Bajo el signo del respeto a lo diferente se esconde a veces un paternalismo no igualitario: se tolera a otros lo que se ve como inaceptable entre los considerados iguales. El respeto entendido como reverencia acrítica alimenta una neutralidad pasiva ante aquello que en la propia cultura no se dudaría en condenar. Lo criticaba pertinentemente Wassyla Tamzali en el artículo ya mencionado: “...El temor a estigmatizar al cristianismo no detuvo la lucha feminista por el derecho al aborto y la libertad de disponer del propio cuerpo. Y eso que topábamos con un dogma mucho más serio y tenaz que el pañuelo para el islam. Entonces, ¿por qué lo que vale para una religión no vale para otra? La izquierda –cierta izquierda– y las feministas –ciertas feministas– han adoptado una actitud que nos empuja a creer que lo que concierne  al islam queda fuera del alcance del pensamiento. ¿Cómo es posible que los criterios por los que se orienta el feminismo en general dejen de ser válidos para las mujeres musulmanas?”.
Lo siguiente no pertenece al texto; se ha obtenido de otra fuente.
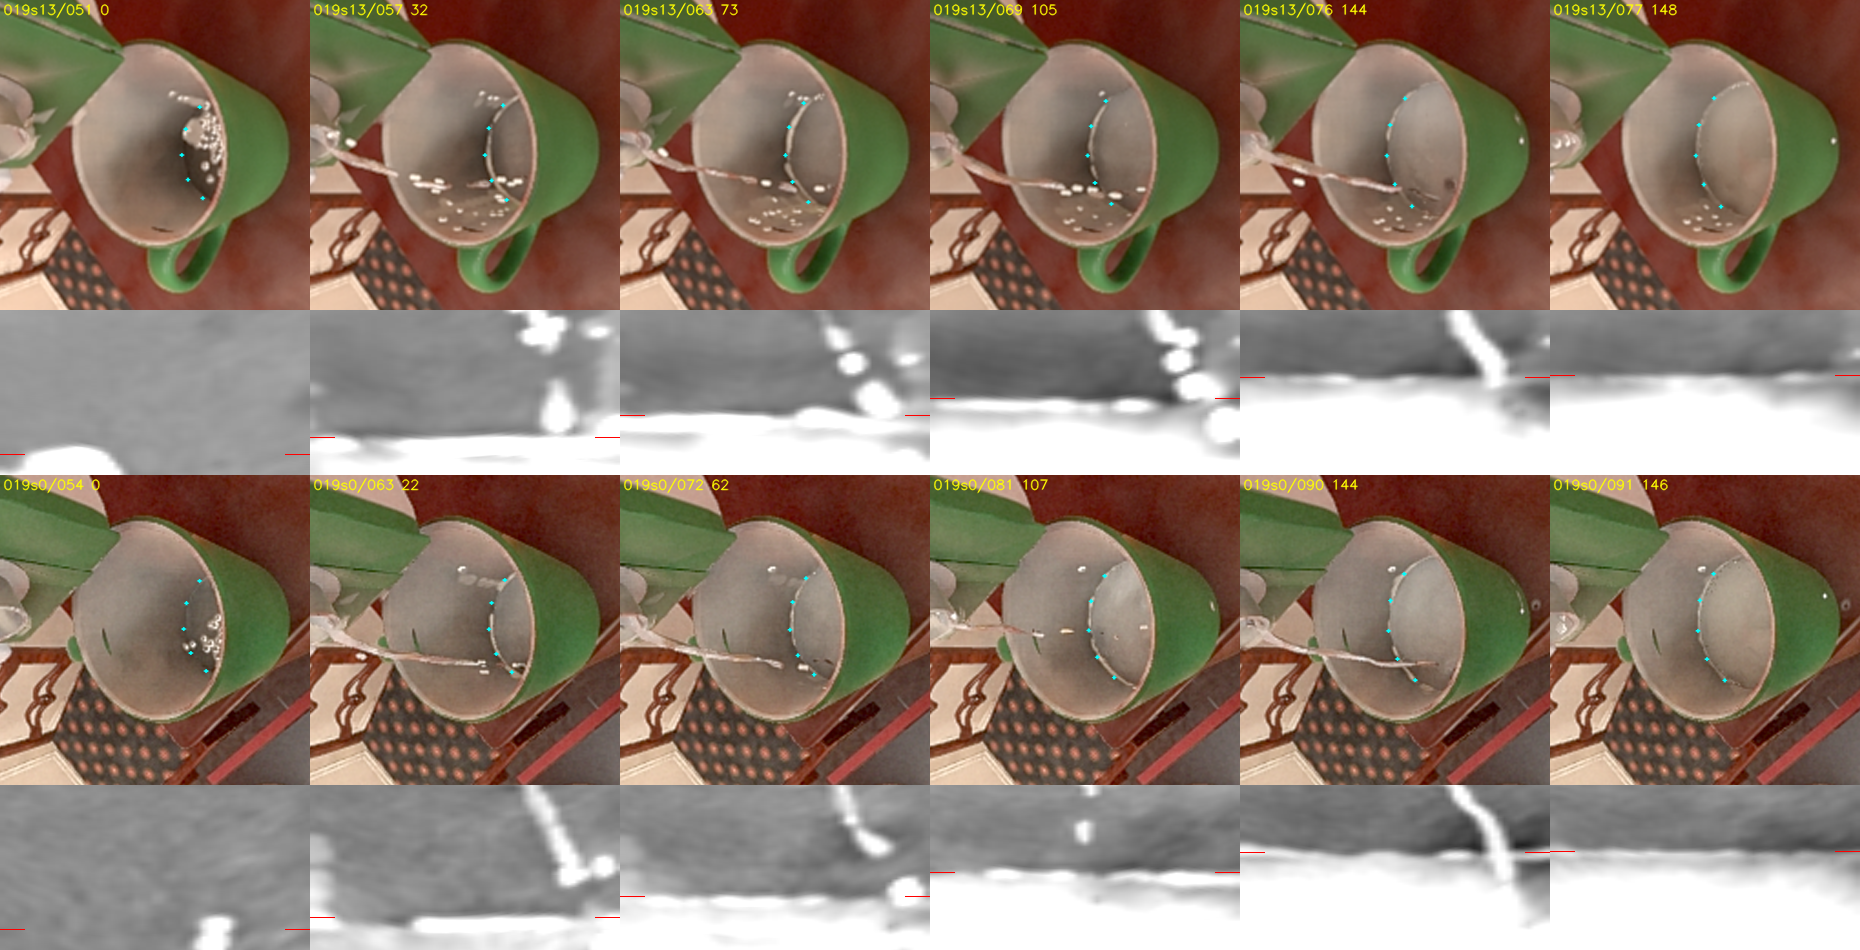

Encarnación y reflejo de estas inquietudes, crece hoy en Francia, en los barrios marginales, y con especial presencia de jóvenes de origen árabe, un movimiento (impulsado por la Féderation Nationale des Maisons des Potes) que defiende “el derecho fundamental de cada ser humano, mujer u hombre, a vivir en la igualdad, en la dignidad y en un mundo mixto.

Esa perspectiva incluye un combate feminista que es también una lucha laicista: “la igualdad de la mujer no puede avanzar si el laicismo retrocede”. Su manifiesto, que está recogiendo abundantes apoyos en Francia, insiste en su oposición a toda forma de machismo, a la violencia contra las mujeres, al oscurantismo, oposición que ha de reforzarse luchando contra la precariedad y la exclusión (“Ni putes, ni soumises: tous ensemble!”, www.macite.net y www.niputesnisoumises.com.).

Acaso un día, más acá de nuestras fronteras, pueda surgir un movimiento con parecidas cualidades.